Zack Goldman on a treacherous Saturday for his Brentford.

Football is known around the globe as “The Beautiful Game,” but its capacity for pulchritude is undoubtedly matched by a penchant for cruelty.



I live in England and work for a club in the lowest rung of the Football League.

My truest of soccer loves, however, resides miles away in a quiet corner of West London. Brentford Football Club, the Bees, are my poison of choice, a cornerstone of the local community that prides itself on being a family club—one that punches above its weight, but doesn’t weigh a lot to begin with, which has given rise to its self-spun moniker “the Barcelona of the lower leagues.”

Long lovable doormats and one of the last remaining properly fan-owned clubs in the professional football pyramid, Brentford has undergone a bit of a cultural shift in the past two years. Its shareholding masses (of which I was a member) agreed to relinquish control to a committed benefactor whose sights are set on transforming the Bees into a more prominent piece of the London football jigsaw. Plans for a new stadium were drawn up, the wage bill was increased, and, most importantly, a new manager was hired: One Uwe Rösler, a bald, brawny, disciplined, and yet remarkably silly—by any standards, but especially by those for a former East German international—tactician who has created a squad with mettle, guile, and something rarely seen at Griffin Park: lots of talent.
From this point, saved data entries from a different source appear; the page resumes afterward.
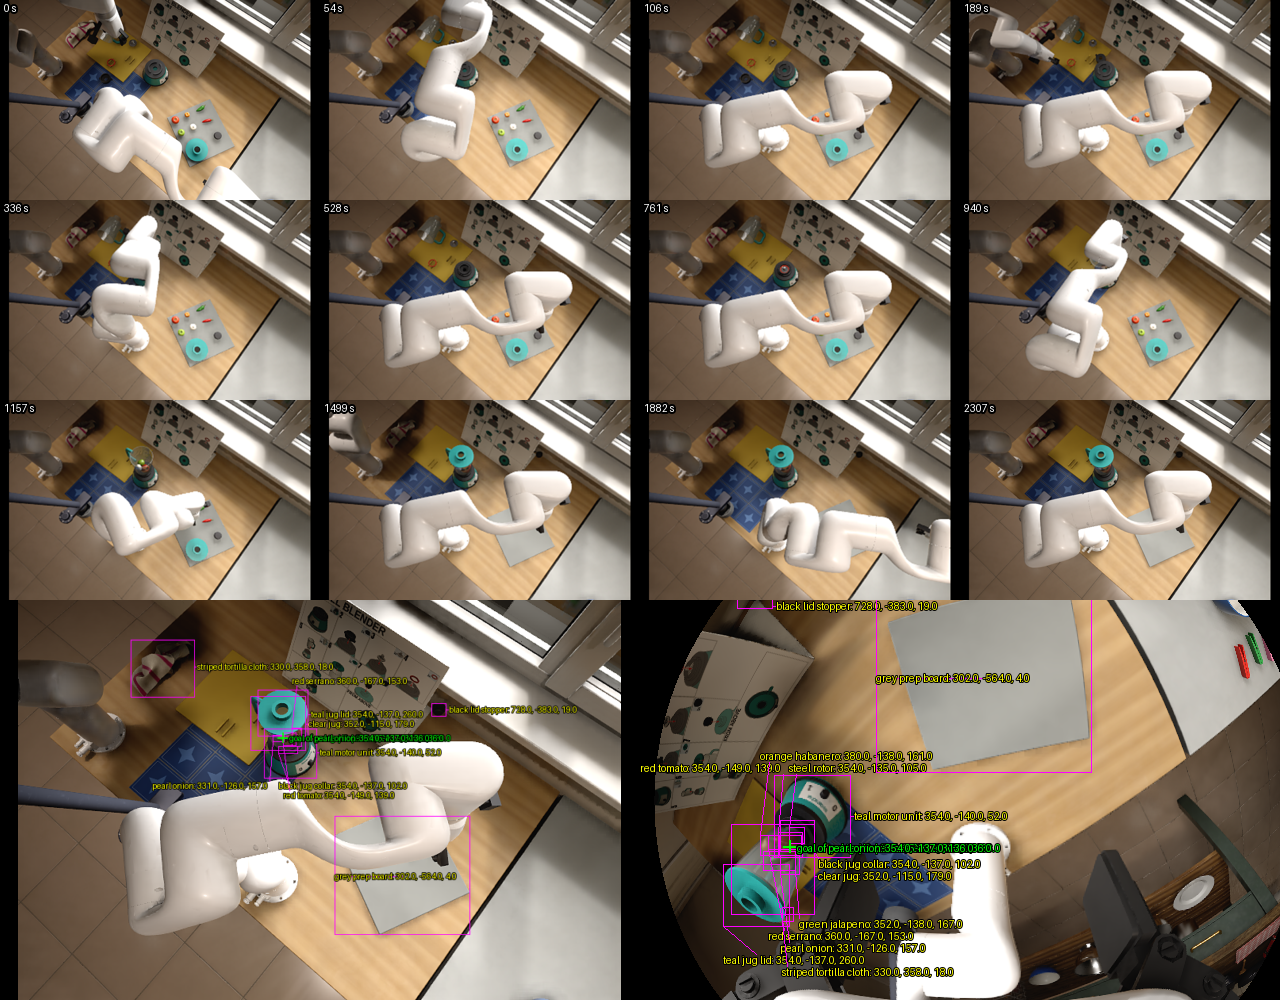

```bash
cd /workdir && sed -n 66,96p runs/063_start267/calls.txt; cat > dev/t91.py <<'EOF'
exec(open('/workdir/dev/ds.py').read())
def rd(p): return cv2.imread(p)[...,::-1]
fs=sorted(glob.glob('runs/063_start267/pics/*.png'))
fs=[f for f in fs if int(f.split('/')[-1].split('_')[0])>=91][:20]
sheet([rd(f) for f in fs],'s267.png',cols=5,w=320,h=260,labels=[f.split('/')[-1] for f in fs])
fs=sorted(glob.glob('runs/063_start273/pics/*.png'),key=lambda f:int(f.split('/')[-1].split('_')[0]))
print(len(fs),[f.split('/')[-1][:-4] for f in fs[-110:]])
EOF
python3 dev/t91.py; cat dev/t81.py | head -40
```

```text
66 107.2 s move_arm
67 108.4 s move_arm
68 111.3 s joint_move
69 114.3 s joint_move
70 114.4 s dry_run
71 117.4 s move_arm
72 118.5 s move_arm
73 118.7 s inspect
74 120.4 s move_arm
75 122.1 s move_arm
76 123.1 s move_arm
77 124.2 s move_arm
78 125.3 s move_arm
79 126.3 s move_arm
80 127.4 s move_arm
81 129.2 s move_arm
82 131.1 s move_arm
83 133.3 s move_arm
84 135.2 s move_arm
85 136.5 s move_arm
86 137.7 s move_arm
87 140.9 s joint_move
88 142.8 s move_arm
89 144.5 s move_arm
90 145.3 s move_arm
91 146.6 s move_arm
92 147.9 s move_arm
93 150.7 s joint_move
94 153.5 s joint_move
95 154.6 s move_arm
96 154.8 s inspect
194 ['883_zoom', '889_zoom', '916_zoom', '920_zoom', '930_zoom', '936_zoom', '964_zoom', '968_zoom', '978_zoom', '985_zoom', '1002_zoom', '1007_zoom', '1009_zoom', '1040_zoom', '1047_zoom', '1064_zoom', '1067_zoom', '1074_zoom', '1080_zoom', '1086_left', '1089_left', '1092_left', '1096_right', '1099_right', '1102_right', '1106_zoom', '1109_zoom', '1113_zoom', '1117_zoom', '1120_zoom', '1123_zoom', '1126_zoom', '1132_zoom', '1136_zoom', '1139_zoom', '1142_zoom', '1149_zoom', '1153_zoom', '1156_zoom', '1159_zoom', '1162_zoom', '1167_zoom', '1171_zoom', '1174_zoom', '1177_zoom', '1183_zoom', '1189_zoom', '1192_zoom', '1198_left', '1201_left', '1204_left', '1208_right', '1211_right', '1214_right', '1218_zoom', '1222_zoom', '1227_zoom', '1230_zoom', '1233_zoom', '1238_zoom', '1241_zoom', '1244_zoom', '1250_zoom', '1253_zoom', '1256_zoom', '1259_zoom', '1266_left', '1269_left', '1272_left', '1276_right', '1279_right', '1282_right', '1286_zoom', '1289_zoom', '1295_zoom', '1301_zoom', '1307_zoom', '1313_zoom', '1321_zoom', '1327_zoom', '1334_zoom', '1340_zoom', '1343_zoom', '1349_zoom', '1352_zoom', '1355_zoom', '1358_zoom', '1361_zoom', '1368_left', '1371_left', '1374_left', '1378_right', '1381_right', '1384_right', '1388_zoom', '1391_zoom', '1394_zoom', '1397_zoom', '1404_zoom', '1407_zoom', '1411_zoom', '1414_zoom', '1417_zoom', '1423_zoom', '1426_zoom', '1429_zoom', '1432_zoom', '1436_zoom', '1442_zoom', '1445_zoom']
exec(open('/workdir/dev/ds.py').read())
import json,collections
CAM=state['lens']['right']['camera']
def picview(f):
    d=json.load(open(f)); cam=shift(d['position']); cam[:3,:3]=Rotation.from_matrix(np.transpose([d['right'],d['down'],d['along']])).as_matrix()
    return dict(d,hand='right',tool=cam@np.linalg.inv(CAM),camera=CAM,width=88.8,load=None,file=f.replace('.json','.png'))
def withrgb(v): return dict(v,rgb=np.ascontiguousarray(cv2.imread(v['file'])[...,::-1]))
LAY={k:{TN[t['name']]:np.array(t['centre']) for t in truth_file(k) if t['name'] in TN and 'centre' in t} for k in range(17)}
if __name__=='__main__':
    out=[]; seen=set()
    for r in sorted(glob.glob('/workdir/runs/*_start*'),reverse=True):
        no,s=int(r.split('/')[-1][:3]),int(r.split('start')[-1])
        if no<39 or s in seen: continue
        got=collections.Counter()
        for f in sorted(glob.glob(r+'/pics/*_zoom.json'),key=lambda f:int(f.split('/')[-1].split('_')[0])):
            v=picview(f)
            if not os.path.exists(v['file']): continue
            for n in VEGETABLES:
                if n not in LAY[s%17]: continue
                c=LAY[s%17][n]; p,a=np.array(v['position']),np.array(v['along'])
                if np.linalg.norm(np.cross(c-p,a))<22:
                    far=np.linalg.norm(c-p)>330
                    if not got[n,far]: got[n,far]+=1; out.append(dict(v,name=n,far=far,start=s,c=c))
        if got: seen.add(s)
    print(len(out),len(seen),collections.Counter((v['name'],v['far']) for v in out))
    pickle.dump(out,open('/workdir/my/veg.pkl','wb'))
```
The Bees have morphed from a club settling for mid-table mediocrity in League One, the third division of English football, into one doggedly pushing for promotion and scaring teams not only in our division, but much higher up the ladder—like Chelsea, whom we were minutes away from beating in this year’s FA Cup.

Today, though, was much more important than Chelsea. Today, we could win automatic promotion to The Championship. The stage was set in Disney sports movie-like terms. Brentford versus Doncaster. Win and we go up. Lose or draw and we have to enter the playoffs, while Doncaster replace us as the team automatically promoted. All to play for—simple as that.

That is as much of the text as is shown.